The infant entitled to life saving colostrum would become dependant on hospitals for ailments, which are otherwise prevented by that magic cocktail. The health department also reveals that in this wealthy and educated state: ‘29 per cent of children under 3 years of age are under weight and 18 per cent are stunted.’ It is not difficult to see the reasons -bad maternal health and low emphasis on breastfeeding. No wonder such children deprived of prolonged breastfeeding turn anaemic. And this is precisely what is happening in Goa.

The health department has admitted that ‘In Goa, as per NFHS-2, 53 per cent children age 6-35 months have some level of anaemia, including 24 per cent who are mildly anaemic, 28 per cent who are moderately anaemic and 2 per cent who are severely anaemic. Notably, a much larger proportion of children (53 per cent) than women (36 per cent) are anaemic in Goa.’ There is less emphasis on promotion of anaemia preventing iron nutrition, supplements and amendments, fortifications as compared to forcing unsuspecting kids to consume iodized salt.

There is total ignorance among the teenagers, the parents of tomorrow, on the benefits and essentiality of breastfeeding. This is the appropriate time to focus on the wonders of breastfeeding because the state government and the private health sector has consistently failed to promote the wonders of mother’s milk and make it an integral, uncompromising part of state’s health plans.

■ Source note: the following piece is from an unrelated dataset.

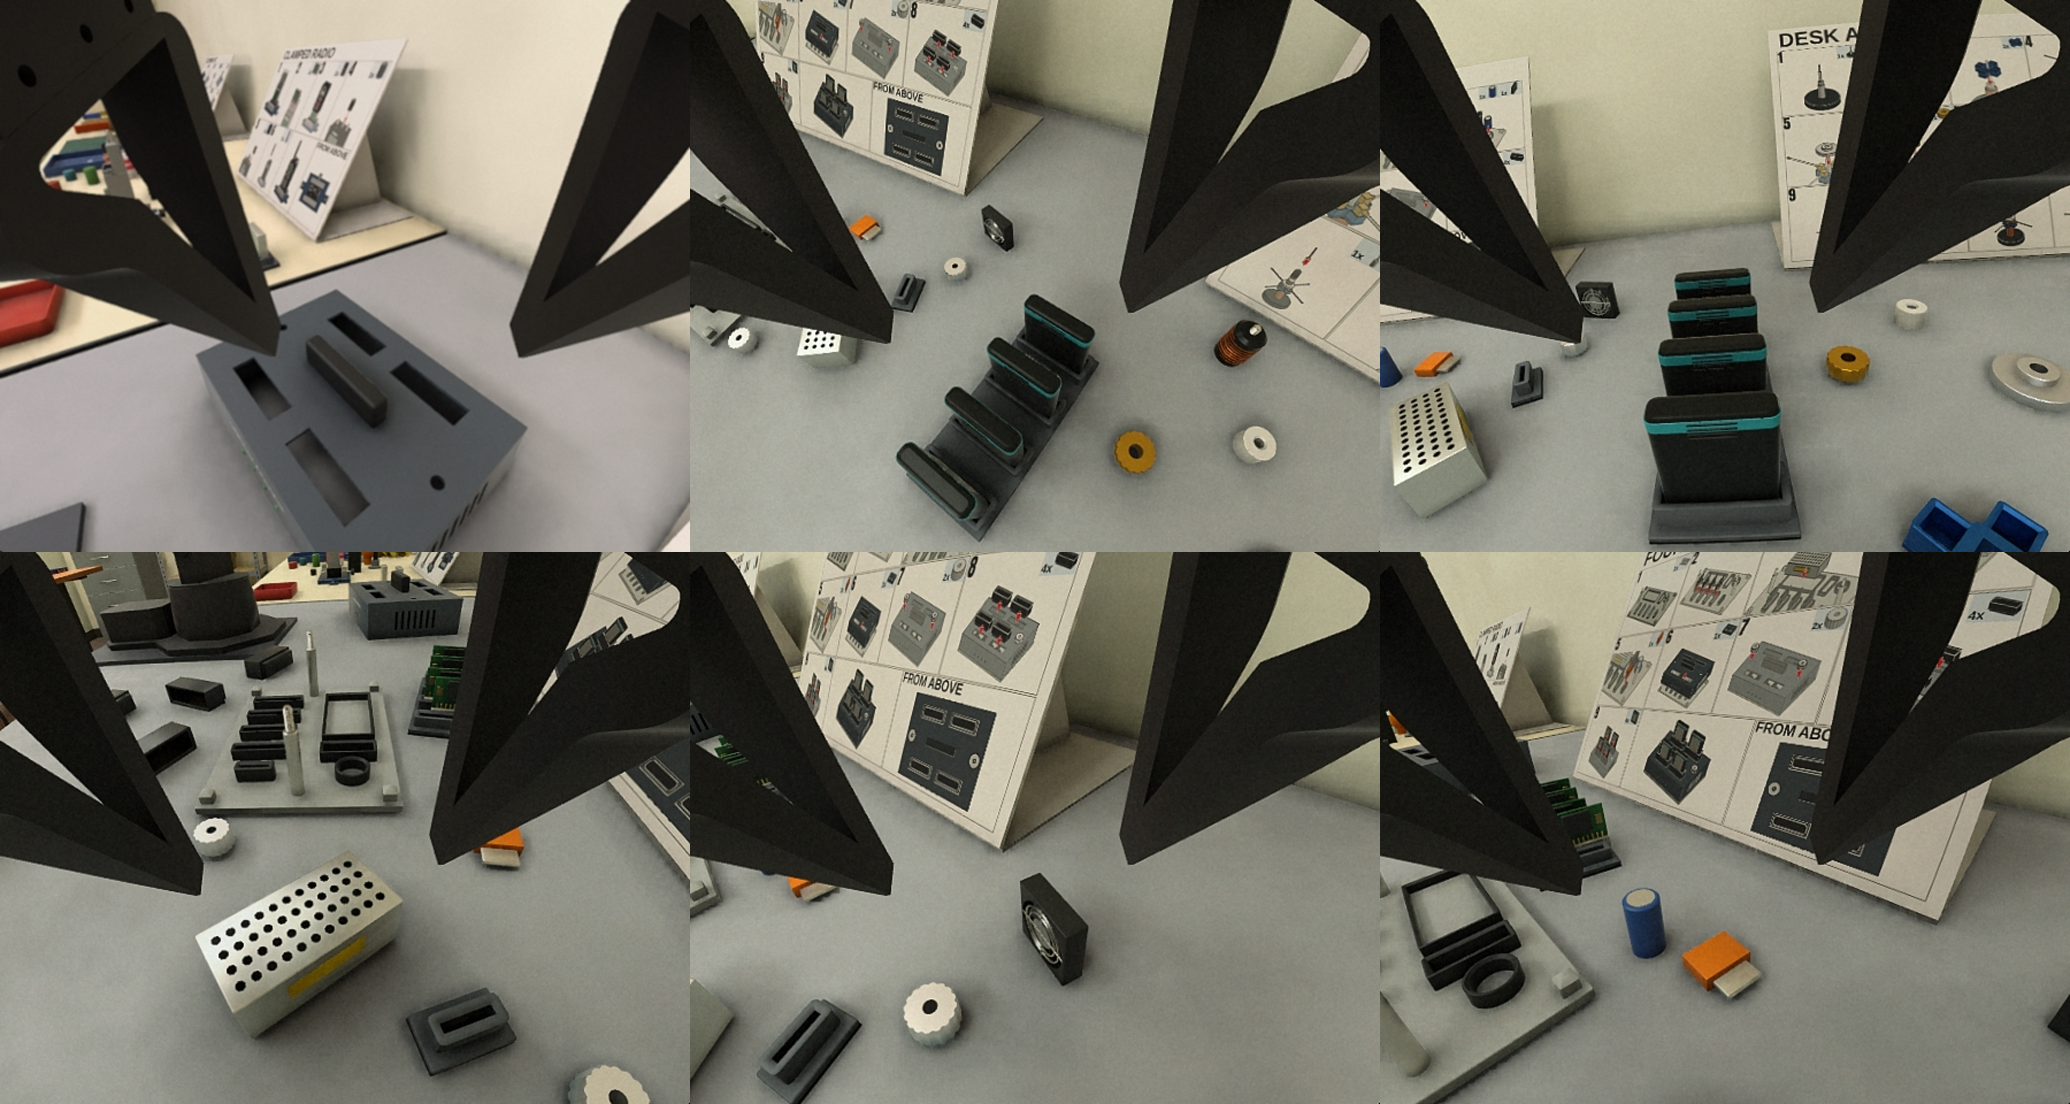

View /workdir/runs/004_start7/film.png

Why are public and private hospitals not responding to Baby Friendly Hospital Initiative (BFHI)? It is a worldwide programme by the World Health Organization (WHO) and UNICEF, launched in 1991 following the Innocenti Declaration of 1990. It is aimed at improving the role of maternity services to enable mothers to breastfeed babies. It aims at improving the care of pregnant women, mothers and newborns at health facilities that provide maternity services for protecting, promoting and supporting breastfeeding. Why are fewer children breastfed in private health facilities? The health department of Goa needs to declare the progress on the criteria for BFAI.

Actually, as my own experience shows, it is never followed in both the government and private health sector. The criteria for a hospital’s Baby Friendly Accreditation (BFA) include: 1. Have a written breastfeeding policy that is routinely communicated to all health care staff 2. Train all health care staff in skills necessary to implement this policy, 3. Inform all pregnant women about the benefits and management of breastfeeding 4. Help mothers initiate breastfeeding within one-and-a-half-hour of birth 5. Show mothers how to breastfeed and maintain lactation even if they should be separated from their infants 6. Give newborn infants no food or drink other than breast milk, not even sips of water, unless medically indicated 7. Practice rooming in, that is allow mothers and infants to remain together 24 hours a day 8. Encourage breastfeeding on demand 9. Give no artificial teats or pacifiers (also called dummies or soothers) to breastfeeding infants 10. Foster the establishment of breastfeeding support groups and refer mothers to them on discharge from the hospital or clinic. The program also restricts use by the hospital of free formula or other infant care aids provided by formula companies.

Society needs to demand a compliance audit of the above from Goa’s hospitals.